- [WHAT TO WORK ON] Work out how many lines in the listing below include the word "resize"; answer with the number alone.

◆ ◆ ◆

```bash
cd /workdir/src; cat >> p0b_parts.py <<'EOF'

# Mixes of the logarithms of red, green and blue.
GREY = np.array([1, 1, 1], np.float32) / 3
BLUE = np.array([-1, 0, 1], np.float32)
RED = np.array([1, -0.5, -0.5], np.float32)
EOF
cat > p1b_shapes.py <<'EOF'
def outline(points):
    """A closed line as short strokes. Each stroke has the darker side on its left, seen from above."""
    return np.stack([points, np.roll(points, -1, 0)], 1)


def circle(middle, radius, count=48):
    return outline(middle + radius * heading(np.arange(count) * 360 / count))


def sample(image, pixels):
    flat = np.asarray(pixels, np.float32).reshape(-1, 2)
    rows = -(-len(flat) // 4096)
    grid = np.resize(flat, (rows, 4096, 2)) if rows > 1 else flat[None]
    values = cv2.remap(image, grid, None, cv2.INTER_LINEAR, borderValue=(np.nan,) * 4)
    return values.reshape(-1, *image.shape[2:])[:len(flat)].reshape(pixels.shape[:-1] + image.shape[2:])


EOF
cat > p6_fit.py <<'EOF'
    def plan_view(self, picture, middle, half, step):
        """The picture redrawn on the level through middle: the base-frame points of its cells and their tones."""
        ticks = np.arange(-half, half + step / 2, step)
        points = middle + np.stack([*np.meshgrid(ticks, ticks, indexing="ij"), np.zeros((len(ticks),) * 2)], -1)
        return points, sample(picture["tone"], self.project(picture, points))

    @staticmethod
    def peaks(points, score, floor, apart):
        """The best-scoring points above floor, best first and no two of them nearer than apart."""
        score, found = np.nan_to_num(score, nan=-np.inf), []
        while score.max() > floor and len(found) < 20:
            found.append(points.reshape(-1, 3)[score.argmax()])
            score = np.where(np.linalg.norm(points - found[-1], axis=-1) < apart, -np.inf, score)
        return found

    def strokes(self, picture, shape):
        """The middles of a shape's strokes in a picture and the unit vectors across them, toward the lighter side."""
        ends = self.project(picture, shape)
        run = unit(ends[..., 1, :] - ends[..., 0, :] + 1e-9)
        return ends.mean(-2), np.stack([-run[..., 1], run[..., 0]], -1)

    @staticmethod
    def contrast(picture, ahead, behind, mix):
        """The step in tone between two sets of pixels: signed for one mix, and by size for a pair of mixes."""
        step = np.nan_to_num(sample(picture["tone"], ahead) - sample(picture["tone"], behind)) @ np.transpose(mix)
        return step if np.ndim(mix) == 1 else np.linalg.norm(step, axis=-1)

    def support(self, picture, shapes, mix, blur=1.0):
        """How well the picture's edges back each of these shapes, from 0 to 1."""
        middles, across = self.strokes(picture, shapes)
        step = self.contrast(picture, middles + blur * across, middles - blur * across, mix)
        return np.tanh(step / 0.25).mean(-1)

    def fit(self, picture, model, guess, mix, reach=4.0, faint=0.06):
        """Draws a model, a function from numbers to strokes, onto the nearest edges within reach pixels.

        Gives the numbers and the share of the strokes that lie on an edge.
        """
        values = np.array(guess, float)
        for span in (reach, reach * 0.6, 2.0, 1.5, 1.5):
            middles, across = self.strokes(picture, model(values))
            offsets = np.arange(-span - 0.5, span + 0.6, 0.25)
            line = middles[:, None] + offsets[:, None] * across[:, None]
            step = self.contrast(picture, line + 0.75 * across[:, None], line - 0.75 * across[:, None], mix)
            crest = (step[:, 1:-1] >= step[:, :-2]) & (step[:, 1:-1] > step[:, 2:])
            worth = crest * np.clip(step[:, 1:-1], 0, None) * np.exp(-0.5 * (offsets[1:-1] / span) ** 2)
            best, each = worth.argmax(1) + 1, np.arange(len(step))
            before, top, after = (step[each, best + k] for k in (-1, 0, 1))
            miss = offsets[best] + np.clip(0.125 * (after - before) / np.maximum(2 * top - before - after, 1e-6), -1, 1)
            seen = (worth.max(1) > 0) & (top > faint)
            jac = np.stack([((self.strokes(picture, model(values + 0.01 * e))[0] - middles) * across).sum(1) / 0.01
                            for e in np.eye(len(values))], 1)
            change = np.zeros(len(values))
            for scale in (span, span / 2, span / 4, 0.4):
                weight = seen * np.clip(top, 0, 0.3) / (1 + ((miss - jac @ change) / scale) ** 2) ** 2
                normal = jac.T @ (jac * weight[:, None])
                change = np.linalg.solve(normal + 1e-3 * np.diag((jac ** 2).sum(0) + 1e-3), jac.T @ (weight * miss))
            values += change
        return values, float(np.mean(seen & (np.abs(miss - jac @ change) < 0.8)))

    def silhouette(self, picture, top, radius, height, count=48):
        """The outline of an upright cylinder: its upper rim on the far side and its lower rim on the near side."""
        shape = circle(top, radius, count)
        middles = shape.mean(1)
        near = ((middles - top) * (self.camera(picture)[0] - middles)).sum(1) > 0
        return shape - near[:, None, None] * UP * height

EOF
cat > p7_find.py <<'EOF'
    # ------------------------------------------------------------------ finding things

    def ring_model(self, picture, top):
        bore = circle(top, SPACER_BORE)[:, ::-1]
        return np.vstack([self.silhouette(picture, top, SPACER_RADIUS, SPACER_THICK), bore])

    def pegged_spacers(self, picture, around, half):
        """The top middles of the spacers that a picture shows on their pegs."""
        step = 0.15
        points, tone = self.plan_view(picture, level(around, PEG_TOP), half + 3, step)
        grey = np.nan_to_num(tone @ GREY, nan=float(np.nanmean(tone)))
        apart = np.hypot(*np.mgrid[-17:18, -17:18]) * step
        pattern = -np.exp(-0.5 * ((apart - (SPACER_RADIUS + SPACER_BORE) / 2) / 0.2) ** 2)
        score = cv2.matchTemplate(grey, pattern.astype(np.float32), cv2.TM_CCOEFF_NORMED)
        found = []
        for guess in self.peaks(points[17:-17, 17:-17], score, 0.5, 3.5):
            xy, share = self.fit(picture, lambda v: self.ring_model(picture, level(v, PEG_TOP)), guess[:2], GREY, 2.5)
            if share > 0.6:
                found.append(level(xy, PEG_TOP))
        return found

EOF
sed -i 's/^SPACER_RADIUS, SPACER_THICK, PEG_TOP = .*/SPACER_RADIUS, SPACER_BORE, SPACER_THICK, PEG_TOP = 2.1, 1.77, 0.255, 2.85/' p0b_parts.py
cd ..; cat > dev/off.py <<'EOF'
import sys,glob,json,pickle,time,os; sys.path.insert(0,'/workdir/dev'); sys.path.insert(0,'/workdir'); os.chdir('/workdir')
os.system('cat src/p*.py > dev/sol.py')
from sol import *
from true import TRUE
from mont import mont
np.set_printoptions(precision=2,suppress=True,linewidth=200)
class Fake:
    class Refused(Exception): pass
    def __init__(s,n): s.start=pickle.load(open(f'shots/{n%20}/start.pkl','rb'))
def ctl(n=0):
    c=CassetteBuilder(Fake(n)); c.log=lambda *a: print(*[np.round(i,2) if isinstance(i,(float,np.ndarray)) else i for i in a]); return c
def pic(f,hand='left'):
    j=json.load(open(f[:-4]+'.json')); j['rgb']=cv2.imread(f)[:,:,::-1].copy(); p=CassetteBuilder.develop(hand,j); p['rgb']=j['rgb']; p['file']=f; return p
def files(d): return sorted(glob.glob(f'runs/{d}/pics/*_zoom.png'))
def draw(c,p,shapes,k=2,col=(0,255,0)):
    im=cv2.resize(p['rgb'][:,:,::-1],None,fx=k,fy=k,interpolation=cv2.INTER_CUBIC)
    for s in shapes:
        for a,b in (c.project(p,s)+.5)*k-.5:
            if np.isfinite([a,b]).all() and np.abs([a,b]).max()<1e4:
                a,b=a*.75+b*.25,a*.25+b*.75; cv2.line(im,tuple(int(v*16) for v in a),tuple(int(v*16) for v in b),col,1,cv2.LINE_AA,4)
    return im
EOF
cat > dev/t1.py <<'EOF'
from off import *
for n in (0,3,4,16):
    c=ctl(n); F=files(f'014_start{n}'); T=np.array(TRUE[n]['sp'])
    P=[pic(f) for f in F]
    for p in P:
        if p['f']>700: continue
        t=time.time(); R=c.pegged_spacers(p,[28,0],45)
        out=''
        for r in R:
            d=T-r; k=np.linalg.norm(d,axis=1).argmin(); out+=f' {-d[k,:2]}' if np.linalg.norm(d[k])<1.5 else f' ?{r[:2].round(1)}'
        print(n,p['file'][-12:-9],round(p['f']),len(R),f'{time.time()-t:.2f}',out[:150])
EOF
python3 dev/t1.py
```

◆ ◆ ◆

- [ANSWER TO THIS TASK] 2